In playing any character, O’Quinn adds, “I try to not be just one thing. A performance is kind of like a piece of music. Sometimes you hit the note hard and you hit it triple forte, and sometimes you play it a little softly while you’re playing other notes. So you try to put as many things as you can into a character without confusing the audience. That character wants something in every scene – there’s some point to playing that scene, so that’s the first job. When I was on stage, the first thing that you do is make sure that you’re heard and understood. After that, if you want to add colors, good, that’s great. But the first thing is to be heard and to be understood.”
Since the opportunity is here to ask, how did O’Quinn feel about the conclusion of LOST? “I was neither happy nor unhappy,” O’Quinn replies. “I knew it was ending – I was unhappy that it ended, not that I think they made a mistake, I think they did the right thing, ending it when it was healthy, ending it when it was good. At some point in the year Season Four, Season Five, I knew they had so many balls in the air that they would never catch them all, that they wouldn’t satisfy anybody who was very particular about tying up every loose end. I decided that LOST was about the journey, not really about the destination. When I knew it was ending and we were shooting our last month or so, I think a lot of us had one foot out the door. We were kind of going like, ‘Well, okay, this is …’ It was very dear to us all, but we didn’t really want to watch that denouement, we wanted to finish it up and move on.”
Between the end of LOST and the advent of 666 PARK AVENUE, O’Quinn was trying to launch a series that would have starred him and fellow LOST castmate and Emmy winner Michael Emerson as former special ops agents. “That project’s not on any burners right now,” O’Quinn relates. “That was called ODD JOBS. Warner Brothers bought it from me, they sold it to NBC as a pilot, J.J. Abrams found the writers for it, and then unfortunately nobody liked the script. NBC didn’t like the script, I didn’t like the script, nobody really liked the script, so they decided to shelve the whole idea. Michael and I were under contract for a year, but Michael went to do another Warner Brothers project [PERSON OF INTEREST] and so did I [666 PARK AVENUE], so Warner Brothers was okay with that. Michael called me when they offered him PERSON OF INTEREST and sort of asked if it was okay if he accepted this job, and I thought that was a wonderful thing for him to do, and I said, ‘Yes, you go ahead, I don’t think ODD JOBS is going to happen right now.’ We both decided it’s going to happen in about five years,” O’Quinn concludes with a laugh.

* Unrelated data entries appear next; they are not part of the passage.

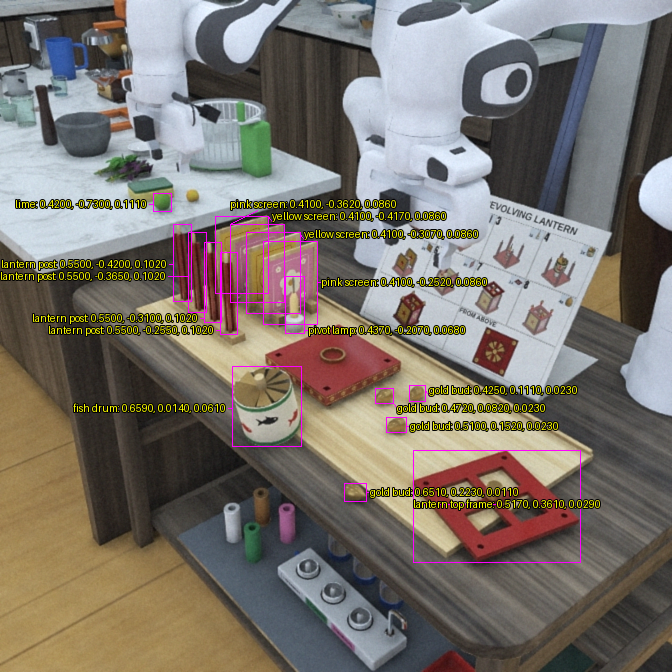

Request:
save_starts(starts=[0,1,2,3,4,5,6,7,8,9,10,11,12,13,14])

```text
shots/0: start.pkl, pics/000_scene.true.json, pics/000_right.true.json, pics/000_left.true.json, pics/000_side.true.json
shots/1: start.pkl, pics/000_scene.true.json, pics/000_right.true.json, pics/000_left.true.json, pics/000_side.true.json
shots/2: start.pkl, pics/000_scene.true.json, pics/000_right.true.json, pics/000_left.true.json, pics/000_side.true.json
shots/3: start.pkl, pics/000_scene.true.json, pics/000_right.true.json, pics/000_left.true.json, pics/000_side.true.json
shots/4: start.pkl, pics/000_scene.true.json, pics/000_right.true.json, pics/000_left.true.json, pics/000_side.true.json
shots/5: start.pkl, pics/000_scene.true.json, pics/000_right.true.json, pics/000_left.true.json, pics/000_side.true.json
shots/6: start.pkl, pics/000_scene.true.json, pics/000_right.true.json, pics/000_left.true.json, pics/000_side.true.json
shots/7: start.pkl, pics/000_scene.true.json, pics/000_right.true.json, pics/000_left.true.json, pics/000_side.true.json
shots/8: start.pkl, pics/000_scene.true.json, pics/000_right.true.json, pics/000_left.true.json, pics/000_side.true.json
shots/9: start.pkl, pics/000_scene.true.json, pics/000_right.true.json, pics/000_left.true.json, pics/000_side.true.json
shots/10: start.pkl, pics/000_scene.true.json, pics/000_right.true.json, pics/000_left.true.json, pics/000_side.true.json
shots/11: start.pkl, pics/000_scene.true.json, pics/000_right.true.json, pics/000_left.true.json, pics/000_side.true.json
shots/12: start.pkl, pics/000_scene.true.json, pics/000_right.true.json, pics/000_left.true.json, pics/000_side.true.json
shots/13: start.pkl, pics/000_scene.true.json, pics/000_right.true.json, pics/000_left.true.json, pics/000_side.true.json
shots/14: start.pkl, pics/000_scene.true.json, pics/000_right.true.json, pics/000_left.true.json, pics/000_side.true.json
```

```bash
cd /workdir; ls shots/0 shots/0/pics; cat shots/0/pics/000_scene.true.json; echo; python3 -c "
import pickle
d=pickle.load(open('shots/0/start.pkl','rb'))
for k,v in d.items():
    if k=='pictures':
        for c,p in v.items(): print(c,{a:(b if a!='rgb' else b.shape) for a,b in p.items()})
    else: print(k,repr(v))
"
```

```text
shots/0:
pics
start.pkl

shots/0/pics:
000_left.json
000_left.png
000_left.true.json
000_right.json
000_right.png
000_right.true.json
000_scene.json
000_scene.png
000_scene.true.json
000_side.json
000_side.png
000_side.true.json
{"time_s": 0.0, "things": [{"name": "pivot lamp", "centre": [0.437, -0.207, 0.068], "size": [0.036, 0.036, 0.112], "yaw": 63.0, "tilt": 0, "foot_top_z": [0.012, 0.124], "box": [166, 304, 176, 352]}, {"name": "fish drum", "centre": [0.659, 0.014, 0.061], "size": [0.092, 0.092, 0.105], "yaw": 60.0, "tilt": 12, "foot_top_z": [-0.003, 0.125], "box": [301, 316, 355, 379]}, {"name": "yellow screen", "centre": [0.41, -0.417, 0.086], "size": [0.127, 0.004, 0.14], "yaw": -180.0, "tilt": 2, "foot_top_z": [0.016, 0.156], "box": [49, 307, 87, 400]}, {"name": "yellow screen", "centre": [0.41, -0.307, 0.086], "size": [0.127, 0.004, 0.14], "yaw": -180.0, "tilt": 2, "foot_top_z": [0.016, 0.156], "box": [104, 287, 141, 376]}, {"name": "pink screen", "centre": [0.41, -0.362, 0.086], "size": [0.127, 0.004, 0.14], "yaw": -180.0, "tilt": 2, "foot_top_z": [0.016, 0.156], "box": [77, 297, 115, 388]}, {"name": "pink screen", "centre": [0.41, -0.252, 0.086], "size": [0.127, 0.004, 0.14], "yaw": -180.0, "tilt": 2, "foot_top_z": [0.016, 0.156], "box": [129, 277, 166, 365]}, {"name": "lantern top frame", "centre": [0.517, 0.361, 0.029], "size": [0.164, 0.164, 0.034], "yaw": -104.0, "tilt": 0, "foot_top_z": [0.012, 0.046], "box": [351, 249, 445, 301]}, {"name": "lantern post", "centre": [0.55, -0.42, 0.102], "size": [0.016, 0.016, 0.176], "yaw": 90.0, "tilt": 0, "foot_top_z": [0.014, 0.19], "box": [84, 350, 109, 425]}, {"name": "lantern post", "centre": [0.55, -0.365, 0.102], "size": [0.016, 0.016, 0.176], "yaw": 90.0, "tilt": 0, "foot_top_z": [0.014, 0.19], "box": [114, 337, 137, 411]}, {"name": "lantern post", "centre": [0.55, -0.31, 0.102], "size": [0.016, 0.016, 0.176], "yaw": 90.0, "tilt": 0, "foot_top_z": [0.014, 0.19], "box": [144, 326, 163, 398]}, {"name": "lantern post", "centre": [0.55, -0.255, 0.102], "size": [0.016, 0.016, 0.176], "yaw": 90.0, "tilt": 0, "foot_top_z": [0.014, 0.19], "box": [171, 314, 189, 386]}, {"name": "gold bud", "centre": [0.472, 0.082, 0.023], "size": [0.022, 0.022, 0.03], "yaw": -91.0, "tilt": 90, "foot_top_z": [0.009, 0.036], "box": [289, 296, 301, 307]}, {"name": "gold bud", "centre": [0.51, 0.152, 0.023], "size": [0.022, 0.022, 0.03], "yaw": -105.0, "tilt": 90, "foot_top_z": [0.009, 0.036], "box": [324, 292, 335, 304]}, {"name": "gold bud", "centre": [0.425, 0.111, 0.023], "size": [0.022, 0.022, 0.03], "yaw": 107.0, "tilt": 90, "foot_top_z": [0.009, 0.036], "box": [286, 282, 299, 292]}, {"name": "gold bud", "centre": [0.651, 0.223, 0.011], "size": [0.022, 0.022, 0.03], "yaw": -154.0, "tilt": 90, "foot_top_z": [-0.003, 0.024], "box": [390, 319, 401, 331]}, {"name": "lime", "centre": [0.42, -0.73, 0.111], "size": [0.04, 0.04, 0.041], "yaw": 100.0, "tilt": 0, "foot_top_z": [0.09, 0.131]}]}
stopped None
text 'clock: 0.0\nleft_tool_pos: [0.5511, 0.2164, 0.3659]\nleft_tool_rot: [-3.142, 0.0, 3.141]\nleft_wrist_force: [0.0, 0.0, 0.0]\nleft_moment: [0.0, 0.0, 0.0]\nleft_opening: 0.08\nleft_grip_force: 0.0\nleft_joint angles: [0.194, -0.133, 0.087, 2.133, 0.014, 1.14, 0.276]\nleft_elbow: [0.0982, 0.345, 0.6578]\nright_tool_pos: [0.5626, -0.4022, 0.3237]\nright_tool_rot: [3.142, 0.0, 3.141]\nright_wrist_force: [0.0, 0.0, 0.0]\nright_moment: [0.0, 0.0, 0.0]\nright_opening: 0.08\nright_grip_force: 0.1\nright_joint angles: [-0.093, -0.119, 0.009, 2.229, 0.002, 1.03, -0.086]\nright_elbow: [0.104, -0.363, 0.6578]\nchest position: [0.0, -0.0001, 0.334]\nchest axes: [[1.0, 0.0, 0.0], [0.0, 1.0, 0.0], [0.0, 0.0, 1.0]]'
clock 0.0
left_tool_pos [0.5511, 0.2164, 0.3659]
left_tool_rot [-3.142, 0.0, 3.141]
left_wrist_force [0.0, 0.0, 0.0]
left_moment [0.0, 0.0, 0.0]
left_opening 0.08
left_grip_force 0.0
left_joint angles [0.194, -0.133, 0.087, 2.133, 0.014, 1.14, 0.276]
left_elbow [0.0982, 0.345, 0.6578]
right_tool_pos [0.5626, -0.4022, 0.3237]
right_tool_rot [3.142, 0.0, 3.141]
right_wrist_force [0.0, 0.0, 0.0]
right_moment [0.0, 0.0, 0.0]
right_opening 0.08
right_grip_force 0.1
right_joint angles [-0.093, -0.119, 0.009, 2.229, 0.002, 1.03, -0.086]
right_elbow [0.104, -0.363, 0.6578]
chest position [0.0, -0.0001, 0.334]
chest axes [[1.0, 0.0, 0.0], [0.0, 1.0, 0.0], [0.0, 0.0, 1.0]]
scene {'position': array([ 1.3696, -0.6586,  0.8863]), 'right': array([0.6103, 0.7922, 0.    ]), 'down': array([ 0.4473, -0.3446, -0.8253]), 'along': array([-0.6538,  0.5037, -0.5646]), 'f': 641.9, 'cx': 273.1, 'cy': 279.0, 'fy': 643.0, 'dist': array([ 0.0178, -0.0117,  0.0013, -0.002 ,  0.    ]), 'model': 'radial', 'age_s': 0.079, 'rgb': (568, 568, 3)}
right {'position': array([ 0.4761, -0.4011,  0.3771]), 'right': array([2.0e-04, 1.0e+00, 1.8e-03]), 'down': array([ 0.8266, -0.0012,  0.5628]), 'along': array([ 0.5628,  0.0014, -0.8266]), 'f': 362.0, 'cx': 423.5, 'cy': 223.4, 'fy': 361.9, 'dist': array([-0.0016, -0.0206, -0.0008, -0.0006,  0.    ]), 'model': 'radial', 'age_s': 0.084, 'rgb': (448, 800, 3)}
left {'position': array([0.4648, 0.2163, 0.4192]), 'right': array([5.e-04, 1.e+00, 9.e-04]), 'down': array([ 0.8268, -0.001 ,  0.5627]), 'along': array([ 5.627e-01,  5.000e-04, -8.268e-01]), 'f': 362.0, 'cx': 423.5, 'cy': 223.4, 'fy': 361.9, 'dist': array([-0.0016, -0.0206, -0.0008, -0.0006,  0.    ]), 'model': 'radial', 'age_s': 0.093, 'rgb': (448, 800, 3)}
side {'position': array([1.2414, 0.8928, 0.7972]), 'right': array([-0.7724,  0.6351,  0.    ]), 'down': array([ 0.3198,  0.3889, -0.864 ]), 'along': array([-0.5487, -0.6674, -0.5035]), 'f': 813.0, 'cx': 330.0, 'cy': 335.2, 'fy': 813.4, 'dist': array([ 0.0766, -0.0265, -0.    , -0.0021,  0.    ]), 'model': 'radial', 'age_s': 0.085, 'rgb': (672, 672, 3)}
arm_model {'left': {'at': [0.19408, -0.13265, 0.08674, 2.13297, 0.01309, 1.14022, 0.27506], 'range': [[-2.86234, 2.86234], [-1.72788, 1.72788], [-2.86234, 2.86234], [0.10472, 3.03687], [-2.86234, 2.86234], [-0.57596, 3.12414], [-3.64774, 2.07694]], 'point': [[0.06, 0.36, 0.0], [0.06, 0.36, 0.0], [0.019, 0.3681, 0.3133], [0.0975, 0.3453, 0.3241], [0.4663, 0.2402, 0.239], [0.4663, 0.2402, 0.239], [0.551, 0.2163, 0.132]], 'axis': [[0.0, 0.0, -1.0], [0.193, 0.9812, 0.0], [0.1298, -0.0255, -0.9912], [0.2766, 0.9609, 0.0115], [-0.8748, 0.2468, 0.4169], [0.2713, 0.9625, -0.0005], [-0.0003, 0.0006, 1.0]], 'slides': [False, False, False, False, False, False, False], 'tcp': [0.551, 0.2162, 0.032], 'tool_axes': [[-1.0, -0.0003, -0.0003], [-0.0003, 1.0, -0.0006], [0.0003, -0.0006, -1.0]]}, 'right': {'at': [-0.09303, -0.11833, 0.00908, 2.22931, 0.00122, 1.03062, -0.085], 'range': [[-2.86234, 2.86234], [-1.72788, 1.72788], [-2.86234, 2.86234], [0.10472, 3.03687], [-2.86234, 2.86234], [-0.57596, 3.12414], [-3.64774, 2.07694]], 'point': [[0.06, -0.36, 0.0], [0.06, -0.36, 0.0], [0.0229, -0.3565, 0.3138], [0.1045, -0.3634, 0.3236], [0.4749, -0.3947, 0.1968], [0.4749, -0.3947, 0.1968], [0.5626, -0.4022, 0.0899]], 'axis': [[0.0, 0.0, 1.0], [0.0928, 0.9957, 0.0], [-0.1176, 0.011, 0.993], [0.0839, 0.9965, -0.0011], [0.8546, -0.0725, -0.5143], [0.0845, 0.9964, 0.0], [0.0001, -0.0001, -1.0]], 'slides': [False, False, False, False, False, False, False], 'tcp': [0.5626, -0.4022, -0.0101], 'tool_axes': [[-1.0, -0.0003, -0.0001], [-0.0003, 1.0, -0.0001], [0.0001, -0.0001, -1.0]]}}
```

He adds that various people come up with their own wish lists for additions to the putative ODD JOBS cast, should it ever get made. “I’ve gotten a few suggestions. Somebody said, ‘Why don’t you bring Mark Harmon in to work on that show?’ I said, ‘Okay.’ He is almost the nicest person I’ve ever worked with. Probably one of the three nicest people I’ve ever worked with on television.”
Harmon, of course, is still busy starring in Season 10 of NCIS. “I was on it once,” O’Quinn recalls. “He was just a real sweetheart of a guy. He and Jonathan Frakes, who played Number One in STAR TREK [O’Quinn guest-starred in the ST:TNG episode “The Pegasus” as Admiral Pressman], just a lovely man.”
Is there anything else O’Quinn would like to say about 666 PARK AVENUE at present? “I hope everybody watches it and gives it a chance and loves it,” O’Quinn replies. “We’ll see.”